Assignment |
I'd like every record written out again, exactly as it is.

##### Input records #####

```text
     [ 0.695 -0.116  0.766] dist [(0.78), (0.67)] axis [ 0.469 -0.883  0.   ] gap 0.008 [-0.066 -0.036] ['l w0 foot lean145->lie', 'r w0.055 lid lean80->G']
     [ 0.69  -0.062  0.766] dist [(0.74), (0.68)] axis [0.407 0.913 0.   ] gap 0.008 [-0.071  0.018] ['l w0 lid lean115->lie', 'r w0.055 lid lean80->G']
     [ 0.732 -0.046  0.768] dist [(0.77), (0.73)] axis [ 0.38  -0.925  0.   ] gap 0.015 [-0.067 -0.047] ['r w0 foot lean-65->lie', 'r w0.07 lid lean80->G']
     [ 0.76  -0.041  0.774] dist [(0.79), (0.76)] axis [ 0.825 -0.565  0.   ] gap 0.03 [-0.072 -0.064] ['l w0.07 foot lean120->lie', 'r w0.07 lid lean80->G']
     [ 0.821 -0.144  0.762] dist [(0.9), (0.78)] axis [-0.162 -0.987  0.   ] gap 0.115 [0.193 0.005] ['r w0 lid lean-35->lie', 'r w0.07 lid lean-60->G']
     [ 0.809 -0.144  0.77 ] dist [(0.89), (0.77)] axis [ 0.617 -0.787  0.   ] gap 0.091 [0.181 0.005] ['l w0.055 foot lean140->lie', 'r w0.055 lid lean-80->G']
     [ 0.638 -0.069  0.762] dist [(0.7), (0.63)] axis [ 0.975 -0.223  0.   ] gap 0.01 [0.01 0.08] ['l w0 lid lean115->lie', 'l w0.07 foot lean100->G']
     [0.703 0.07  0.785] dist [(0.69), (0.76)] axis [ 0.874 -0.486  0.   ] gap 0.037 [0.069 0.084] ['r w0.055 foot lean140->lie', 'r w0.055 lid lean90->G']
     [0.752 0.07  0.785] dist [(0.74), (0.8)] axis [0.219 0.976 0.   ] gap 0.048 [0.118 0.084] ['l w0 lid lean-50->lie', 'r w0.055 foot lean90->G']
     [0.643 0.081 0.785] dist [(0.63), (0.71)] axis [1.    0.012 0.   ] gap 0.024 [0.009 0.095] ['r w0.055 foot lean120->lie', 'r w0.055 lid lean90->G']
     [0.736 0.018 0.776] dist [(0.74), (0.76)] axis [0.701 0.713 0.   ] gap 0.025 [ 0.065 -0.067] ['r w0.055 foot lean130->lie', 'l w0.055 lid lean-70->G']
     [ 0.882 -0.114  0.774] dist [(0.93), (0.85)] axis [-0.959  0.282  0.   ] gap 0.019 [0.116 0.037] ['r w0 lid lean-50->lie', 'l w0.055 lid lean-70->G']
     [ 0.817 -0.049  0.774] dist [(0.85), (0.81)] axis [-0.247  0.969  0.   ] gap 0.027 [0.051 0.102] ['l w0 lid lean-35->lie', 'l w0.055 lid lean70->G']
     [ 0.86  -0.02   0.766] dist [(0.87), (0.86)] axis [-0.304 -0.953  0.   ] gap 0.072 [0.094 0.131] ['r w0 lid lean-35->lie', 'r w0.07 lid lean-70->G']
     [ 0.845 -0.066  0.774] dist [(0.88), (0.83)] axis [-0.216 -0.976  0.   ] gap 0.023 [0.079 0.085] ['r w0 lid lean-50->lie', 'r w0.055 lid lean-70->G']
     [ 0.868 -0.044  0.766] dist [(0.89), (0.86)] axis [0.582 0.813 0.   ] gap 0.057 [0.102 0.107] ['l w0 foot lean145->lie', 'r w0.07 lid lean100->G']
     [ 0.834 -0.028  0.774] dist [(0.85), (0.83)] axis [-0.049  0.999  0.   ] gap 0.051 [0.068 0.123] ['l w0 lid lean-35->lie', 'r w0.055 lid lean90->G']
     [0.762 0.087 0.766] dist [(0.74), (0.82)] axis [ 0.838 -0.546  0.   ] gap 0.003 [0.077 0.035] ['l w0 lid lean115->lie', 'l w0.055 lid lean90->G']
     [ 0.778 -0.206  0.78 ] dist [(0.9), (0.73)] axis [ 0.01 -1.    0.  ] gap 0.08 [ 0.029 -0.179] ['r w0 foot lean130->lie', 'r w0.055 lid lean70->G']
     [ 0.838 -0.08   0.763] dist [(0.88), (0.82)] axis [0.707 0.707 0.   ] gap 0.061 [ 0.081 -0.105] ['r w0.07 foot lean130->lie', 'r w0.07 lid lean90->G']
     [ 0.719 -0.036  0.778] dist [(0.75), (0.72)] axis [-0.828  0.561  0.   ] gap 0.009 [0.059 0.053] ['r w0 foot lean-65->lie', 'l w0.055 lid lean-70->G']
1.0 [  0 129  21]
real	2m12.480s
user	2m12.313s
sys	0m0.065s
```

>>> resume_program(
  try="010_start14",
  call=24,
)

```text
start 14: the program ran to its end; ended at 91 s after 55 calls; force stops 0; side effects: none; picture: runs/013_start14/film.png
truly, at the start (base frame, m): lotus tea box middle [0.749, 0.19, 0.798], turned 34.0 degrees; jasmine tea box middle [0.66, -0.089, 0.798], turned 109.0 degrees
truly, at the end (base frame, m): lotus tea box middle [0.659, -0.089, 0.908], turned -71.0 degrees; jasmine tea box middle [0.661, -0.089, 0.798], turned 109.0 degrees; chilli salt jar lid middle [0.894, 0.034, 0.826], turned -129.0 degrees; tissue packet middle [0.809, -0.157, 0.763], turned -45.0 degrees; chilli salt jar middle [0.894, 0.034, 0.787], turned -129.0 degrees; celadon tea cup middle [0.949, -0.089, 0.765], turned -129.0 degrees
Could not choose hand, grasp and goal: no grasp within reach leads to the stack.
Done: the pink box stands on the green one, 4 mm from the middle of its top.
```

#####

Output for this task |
```text
     [ 0.695 -0.116  0.766] dist [(0.78), (0.67)] axis [ 0.469 -0.883  0.   ] gap 0.008 [-0.066 -0.036] ['l w0 foot lean145->lie', 'r w0.055 lid lean80->G']
     [ 0.69  -0.062  0.766] dist [(0.74), (0.68)] axis [0.407 0.913 0.   ] gap 0.008 [-0.071  0.018] ['l w0 lid lean115->lie', 'r w0.055 lid lean80->G']
     [ 0.732 -0.046  0.768] dist [(0.77), (0.73)] axis [ 0.38  -0.925  0.   ] gap 0.015 [-0.067 -0.047] ['r w0 foot lean-65->lie', 'r w0.07 lid lean80->G']
     [ 0.76  -0.041  0.774] dist [(0.79), (0.76)] axis [ 0.825 -0.565  0.   ] gap 0.03 [-0.072 -0.064] ['l w0.07 foot lean120->lie', 'r w0.07 lid lean80->G']
     [ 0.821 -0.144  0.762] dist [(0.9), (0.78)] axis [-0.162 -0.987  0.   ] gap 0.115 [0.193 0.005] ['r w0 lid lean-35->lie', 'r w0.07 lid lean-60->G']
     [ 0.809 -0.144  0.77 ] dist [(0.89), (0.77)] axis [ 0.617 -0.787  0.   ] gap 0.091 [0.181 0.005] ['l w0.055 foot lean140->lie', 'r w0.055 lid lean-80->G']
     [ 0.638 -0.069  0.762] dist [(0.7), (0.63)] axis [ 0.975 -0.223  0.   ] gap 0.01 [0.01 0.08] ['l w0 lid lean115->lie', 'l w0.07 foot lean100->G']
     [0.703 0.07  0.785] dist [(0.69), (0.76)] axis [ 0.874 -0.486  0.   ] gap 0.037 [0.069 0.084] ['r w0.055 foot lean140->lie', 'r w0.055 lid lean90->G']
     [0.752 0.07  0.785] dist [(0.74), (0.8)] axis [0.219 0.976 0.   ] gap 0.048 [0.118 0.084] ['l w0 lid lean-50->lie', 'r w0.055 foot lean90->G']
     [0.643 0.081 0.785] dist [(0.63), (0.71)] axis [1.    0.012 0.   ] gap 0.024 [0.009 0.095] ['r w0.055 foot lean120->lie', 'r w0.055 lid lean90->G']
     [0.736 0.018 0.776] dist [(0.74), (0.76)] axis [0.701 0.713 0.   ] gap 0.025 [ 0.065 -0.067] ['r w0.055 foot lean130->lie', 'l w0.055 lid lean-70->G']
     [ 0.882 -0.114  0.774] dist [(0.93), (0.85)] axis [-0.959  0.282  0.   ] gap 0.019 [0.116 0.037] ['r w0 lid lean-50->lie', 'l w0.055 lid lean-70->G']
     [ 0.817 -0.049  0.774] dist [(0.85), (0.81)] axis [-0.247  0.969  0.   ] gap 0.027 [0.051 0.102] ['l w0 lid lean-35->lie', 'l w0.055 lid lean70->G']
     [ 0.86  -0.02   0.766] dist [(0.87), (0.86)] axis [-0.304 -0.953  0.   ] gap 0.072 [0.094 0.131] ['r w0 lid lean-35->lie', 'r w0.07 lid lean-70->G']
     [ 0.845 -0.066  0.774] dist [(0.88), (0.83)] axis [-0.216 -0.976  0.   ] gap 0.023 [0.079 0.085] ['r w0 lid lean-50->lie', 'r w0.055 lid lean-70->G']
     [ 0.868 -0.044  0.766] dist [(0.89), (0.86)] axis [0.582 0.813 0.   ] gap 0.057 [0.102 0.107] ['l w0 foot lean145->lie', 'r w0.07 lid lean100->G']
     [ 0.834 -0.028  0.774] dist [(0.85), (0.83)] axis [-0.049  0.999  0.   ] gap 0.051 [0.068 0.123] ['l w0 lid lean-35->lie', 'r w0.055 lid lean90->G']
     [0.762 0.087 0.766] dist [(0.74), (0.82)] axis [ 0.838 -0.546  0.   ] gap 0.003 [0.077 0.035] ['l w0 lid lean115->lie', 'l w0.055 lid lean90->G']
     [ 0.778 -0.206  0.78 ] dist [(0.9), (0.73)] axis [ 0.01 -1.    0.  ] gap 0.08 [ 0.029 -0.179] ['r w0 foot lean130->lie', 'r w0.055 lid lean70->G']
     [ 0.838 -0.08   0.763] dist [(0.88), (0.82)] axis [0.707 0.707 0.   ] gap 0.061 [ 0.081 -0.105] ['r w0.07 foot lean130->lie', 'r w0.07 lid lean90->G']
     [ 0.719 -0.036  0.778] dist [(0.75), (0.72)] axis [-0.828  0.561  0.   ] gap 0.009 [0.059 0.053] ['r w0 foot lean-65->lie', 'l w0.055 lid lean-70->G']
1.0 [  0 129  21]
real	2m12.480s
user	2m12.313s
sys	0m0.065s
```

>>> resume_program(
  try="010_start14",
  call=24,
)

```text
start 14: the program ran to its end; ended at 91 s after 55 calls; force stops 0; side effects: none; picture: runs/013_start14/film.png
truly, at the start (base frame, m): lotus tea box middle [0.749, 0.19, 0.798], turned 34.0 degrees; jasmine tea box middle [0.66, -0.089, 0.798], turned 109.0 degrees
truly, at the end (base frame, m): lotus tea box middle [0.659, -0.089, 0.908], turned -71.0 degrees; jasmine tea box middle [0.661, -0.089, 0.798], turned 109.0 degrees; chilli salt jar lid middle [0.894, 0.034, 0.826], turned -129.0 degrees; tissue packet middle [0.809, -0.157, 0.763], turned -45.0 degrees; chilli salt jar middle [0.894, 0.034, 0.787], turned -129.0 degrees; celadon tea cup middle [0.949, -0.089, 0.765], turned -129.0 degrees
Could not choose hand, grasp and goal: no grasp within reach leads to the stack.
Done: the pink box stands on the green one, 4 mm from the middle of its top.
```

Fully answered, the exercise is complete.